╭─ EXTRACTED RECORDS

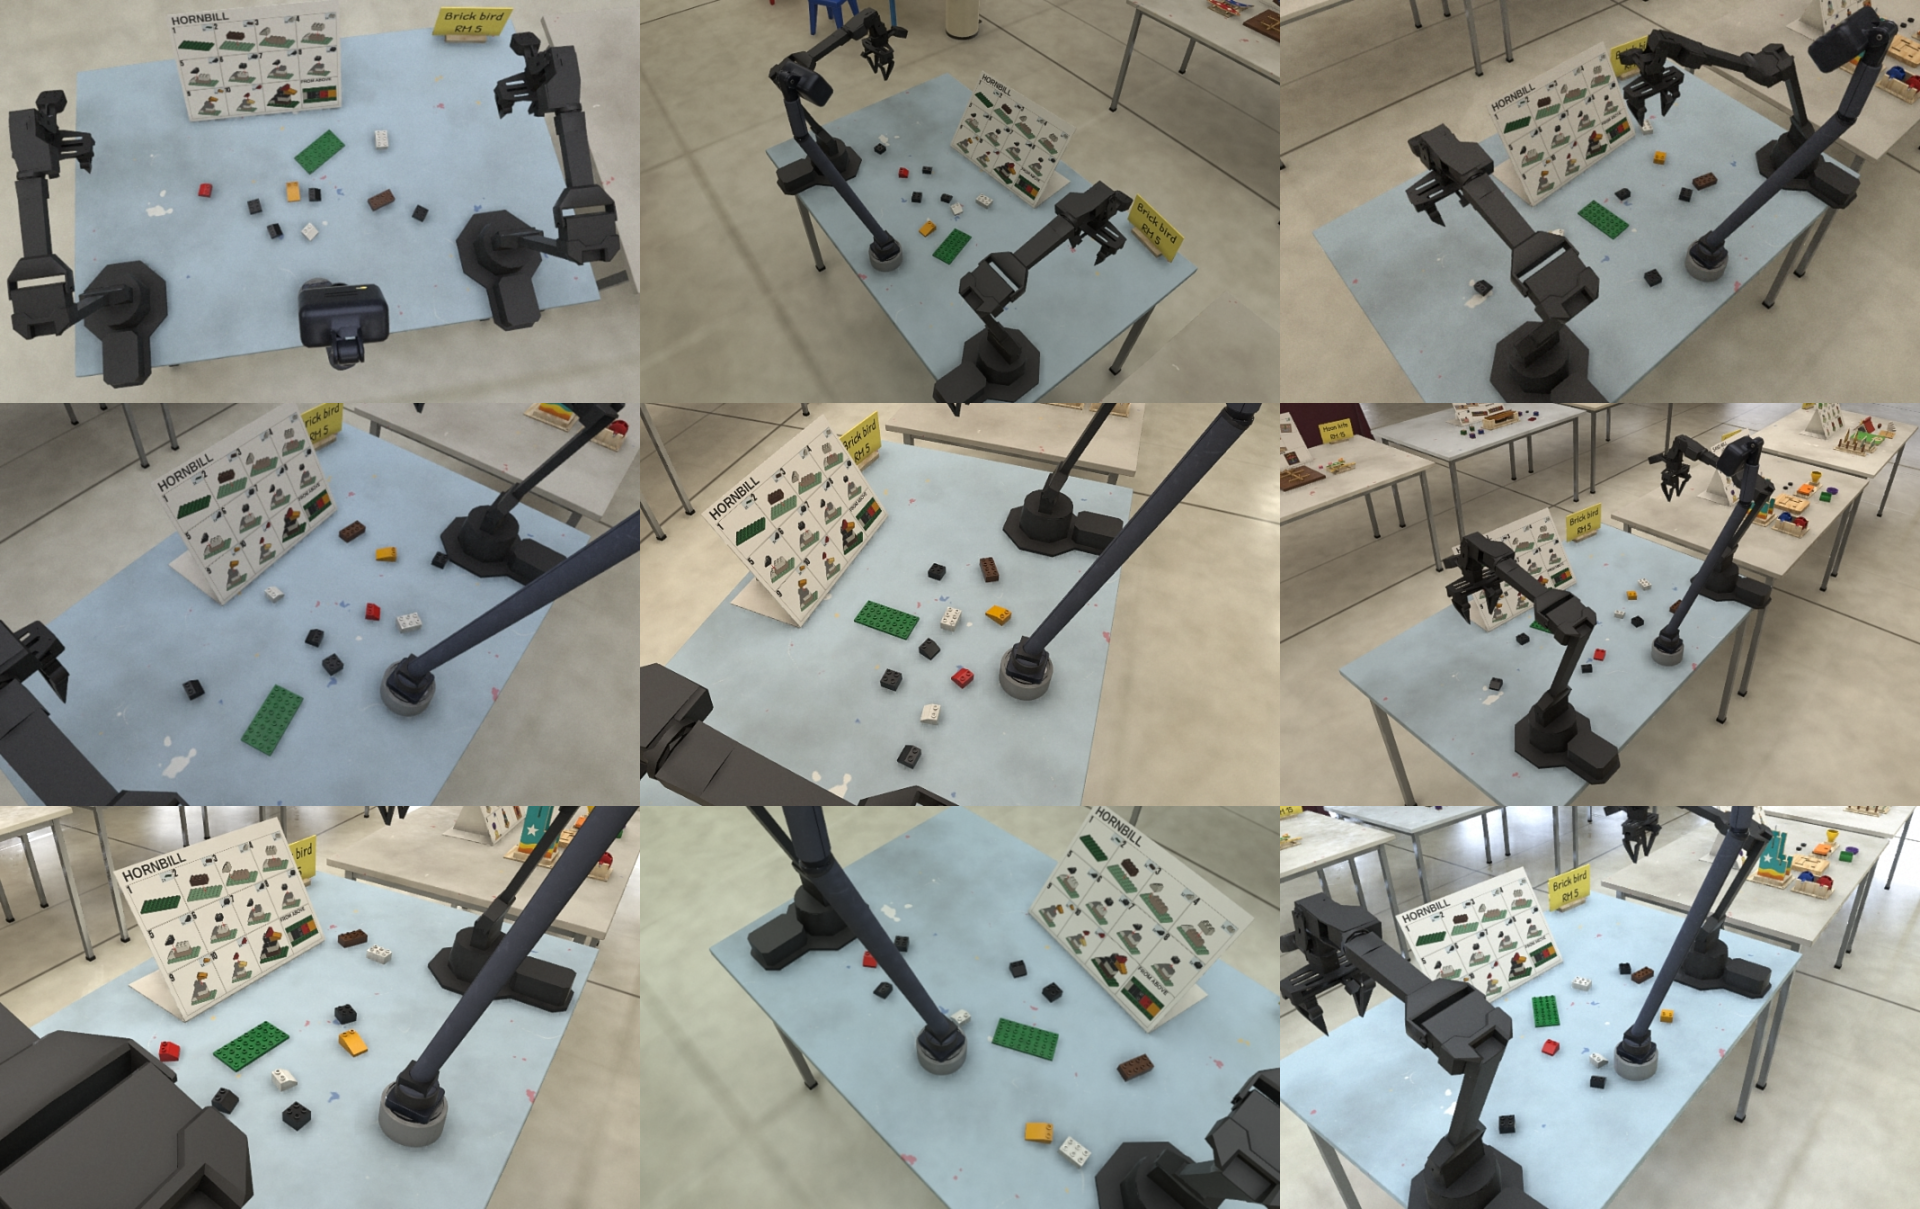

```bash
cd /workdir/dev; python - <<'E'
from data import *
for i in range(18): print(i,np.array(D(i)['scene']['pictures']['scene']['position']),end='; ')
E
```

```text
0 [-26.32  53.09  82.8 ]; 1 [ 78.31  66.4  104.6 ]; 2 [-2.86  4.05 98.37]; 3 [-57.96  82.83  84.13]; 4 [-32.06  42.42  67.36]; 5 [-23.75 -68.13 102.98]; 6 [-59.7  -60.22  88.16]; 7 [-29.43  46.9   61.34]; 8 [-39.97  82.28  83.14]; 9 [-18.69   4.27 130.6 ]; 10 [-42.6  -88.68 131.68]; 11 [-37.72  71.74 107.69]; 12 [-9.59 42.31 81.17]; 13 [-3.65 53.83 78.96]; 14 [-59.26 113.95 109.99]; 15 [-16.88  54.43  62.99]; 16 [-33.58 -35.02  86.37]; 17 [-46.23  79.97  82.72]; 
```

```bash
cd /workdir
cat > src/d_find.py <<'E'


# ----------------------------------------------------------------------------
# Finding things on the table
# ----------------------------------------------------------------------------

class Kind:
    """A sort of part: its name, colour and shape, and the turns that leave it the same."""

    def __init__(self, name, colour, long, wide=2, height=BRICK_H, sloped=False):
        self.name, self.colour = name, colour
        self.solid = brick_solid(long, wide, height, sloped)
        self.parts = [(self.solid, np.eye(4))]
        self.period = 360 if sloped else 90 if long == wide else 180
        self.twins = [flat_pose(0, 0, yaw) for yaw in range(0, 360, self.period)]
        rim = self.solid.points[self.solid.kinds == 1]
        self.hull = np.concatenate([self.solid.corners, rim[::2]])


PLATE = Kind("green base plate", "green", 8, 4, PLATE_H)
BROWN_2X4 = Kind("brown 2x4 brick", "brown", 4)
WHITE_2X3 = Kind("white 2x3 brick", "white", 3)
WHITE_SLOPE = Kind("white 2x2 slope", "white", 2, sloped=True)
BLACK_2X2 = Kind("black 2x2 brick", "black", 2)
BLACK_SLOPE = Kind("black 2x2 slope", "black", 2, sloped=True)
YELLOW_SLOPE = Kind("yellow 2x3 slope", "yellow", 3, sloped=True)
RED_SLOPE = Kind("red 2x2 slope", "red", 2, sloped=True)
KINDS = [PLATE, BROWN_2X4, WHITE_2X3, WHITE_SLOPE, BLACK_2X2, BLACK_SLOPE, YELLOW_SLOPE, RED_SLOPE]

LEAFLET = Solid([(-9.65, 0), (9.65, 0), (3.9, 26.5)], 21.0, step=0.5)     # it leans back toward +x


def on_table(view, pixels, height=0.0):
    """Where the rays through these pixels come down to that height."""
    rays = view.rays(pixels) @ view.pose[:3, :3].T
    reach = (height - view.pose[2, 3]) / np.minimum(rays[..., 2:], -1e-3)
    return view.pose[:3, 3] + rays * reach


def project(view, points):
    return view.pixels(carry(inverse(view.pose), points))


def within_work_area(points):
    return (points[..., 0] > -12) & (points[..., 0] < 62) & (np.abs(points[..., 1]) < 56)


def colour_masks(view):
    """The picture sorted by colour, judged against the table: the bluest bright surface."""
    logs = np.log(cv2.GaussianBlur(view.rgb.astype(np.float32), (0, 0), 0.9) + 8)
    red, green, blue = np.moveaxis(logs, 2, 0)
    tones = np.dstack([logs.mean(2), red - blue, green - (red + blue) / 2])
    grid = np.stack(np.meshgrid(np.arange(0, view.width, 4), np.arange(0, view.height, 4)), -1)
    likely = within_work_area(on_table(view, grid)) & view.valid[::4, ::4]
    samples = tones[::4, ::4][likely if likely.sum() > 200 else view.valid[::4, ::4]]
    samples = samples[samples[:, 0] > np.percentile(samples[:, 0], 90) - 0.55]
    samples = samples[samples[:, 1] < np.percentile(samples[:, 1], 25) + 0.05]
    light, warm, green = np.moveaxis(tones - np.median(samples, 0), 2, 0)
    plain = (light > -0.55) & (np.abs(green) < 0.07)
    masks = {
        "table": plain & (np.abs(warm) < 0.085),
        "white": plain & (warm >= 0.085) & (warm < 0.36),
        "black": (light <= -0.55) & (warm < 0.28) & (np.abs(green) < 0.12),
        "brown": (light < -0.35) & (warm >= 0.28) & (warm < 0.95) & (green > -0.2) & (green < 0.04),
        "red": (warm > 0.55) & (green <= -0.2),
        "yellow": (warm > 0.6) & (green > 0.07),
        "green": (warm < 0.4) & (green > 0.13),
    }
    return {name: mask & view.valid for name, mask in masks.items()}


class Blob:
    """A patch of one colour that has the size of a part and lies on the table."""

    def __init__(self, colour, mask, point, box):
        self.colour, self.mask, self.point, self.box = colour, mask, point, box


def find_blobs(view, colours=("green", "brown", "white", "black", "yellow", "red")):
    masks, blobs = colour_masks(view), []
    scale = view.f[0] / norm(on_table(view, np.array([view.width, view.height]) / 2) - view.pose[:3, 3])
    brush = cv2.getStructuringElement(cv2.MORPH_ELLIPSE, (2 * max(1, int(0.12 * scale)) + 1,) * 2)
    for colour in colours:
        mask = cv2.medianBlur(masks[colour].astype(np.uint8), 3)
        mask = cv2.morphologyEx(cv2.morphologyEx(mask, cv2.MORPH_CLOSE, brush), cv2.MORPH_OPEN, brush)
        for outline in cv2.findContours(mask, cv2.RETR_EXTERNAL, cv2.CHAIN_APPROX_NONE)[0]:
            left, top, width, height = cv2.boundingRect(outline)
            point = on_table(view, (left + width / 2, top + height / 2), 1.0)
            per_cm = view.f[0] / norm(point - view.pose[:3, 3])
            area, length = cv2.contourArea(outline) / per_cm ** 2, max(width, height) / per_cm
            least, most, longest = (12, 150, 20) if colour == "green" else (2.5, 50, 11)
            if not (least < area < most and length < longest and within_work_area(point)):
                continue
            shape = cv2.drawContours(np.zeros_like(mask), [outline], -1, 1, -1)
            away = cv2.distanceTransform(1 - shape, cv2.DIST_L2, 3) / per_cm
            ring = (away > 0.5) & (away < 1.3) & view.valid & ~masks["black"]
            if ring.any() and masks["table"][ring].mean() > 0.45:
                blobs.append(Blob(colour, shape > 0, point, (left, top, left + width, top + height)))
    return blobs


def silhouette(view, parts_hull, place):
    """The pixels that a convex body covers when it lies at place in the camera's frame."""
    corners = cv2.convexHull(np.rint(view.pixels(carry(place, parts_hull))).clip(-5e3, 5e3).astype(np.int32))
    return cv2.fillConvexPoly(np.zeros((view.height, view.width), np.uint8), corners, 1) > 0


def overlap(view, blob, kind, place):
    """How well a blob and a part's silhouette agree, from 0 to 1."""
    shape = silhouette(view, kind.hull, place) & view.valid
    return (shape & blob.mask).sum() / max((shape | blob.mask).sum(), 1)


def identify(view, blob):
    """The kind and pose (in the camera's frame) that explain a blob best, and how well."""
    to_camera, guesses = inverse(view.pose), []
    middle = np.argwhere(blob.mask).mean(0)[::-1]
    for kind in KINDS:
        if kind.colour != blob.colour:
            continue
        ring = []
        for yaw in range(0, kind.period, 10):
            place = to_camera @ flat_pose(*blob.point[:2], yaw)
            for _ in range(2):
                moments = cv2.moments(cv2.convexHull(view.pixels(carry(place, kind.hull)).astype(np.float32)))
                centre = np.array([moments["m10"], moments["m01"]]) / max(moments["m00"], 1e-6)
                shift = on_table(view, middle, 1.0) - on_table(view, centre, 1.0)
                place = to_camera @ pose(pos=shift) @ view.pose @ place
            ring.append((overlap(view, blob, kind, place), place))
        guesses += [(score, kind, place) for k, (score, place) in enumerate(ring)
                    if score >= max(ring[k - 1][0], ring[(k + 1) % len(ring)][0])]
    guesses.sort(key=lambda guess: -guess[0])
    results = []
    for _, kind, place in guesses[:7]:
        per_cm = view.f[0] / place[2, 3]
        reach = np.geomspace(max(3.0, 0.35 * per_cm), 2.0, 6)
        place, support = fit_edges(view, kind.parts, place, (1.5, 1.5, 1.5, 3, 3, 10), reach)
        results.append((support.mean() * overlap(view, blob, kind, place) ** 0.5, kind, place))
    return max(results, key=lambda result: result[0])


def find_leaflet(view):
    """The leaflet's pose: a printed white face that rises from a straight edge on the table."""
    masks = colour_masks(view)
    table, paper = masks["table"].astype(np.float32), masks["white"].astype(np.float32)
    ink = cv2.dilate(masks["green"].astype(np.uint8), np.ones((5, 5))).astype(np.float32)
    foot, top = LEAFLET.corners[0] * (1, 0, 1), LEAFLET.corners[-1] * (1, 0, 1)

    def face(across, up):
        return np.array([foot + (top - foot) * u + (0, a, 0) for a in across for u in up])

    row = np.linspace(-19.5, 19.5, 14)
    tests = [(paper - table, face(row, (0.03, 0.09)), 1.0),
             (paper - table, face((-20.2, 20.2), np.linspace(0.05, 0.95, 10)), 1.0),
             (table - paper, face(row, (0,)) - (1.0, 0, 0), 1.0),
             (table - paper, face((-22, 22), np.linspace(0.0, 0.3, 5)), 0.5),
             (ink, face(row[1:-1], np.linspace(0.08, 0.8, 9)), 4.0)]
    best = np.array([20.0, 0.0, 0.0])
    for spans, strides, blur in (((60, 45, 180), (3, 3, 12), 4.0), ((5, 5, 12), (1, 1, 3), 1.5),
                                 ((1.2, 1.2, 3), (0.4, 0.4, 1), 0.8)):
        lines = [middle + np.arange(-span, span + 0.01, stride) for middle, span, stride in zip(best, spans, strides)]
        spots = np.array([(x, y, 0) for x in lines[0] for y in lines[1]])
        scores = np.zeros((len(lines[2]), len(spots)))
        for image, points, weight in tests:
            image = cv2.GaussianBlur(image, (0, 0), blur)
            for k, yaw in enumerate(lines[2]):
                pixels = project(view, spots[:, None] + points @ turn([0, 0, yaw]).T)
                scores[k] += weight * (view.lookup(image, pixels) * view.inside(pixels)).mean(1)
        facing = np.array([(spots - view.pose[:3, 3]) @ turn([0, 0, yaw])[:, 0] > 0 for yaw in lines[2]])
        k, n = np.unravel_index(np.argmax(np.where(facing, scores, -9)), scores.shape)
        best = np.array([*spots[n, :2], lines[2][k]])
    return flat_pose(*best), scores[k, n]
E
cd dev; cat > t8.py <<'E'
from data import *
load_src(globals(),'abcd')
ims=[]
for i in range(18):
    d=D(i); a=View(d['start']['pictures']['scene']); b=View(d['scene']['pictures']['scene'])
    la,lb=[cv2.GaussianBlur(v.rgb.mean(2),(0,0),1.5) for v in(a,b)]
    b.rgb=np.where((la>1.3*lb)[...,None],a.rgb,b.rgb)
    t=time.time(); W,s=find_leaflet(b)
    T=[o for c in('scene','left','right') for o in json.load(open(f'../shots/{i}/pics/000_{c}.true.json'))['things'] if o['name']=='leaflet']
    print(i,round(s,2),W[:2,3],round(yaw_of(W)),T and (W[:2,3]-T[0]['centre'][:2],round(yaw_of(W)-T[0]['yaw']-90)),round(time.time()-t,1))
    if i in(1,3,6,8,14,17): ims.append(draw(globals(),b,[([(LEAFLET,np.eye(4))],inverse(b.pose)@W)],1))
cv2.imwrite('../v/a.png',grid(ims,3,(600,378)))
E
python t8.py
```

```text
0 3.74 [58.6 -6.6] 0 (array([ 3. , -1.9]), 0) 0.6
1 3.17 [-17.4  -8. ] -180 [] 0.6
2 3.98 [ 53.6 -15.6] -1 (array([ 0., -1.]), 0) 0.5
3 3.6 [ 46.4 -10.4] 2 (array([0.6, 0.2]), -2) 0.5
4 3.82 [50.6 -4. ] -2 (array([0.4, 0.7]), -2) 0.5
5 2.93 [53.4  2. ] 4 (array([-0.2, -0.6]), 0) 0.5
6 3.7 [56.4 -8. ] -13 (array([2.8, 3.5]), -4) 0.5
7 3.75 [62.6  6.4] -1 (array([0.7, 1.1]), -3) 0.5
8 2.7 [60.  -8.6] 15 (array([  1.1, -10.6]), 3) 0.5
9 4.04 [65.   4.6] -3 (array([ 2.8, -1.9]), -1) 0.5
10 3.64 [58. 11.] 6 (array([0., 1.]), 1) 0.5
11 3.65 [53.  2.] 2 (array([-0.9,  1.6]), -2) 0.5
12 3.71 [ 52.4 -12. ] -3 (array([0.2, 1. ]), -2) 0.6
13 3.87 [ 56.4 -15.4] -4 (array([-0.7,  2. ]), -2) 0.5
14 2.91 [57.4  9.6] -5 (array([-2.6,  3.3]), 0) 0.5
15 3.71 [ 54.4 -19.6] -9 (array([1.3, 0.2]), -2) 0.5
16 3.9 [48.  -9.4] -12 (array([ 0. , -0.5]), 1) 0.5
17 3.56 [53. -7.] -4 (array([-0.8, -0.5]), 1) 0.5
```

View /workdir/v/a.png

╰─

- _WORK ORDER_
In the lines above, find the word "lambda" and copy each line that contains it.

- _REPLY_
    guesses.sort(key=lambda guess: -guess[0])
    return max(results, key=lambda result: result[0])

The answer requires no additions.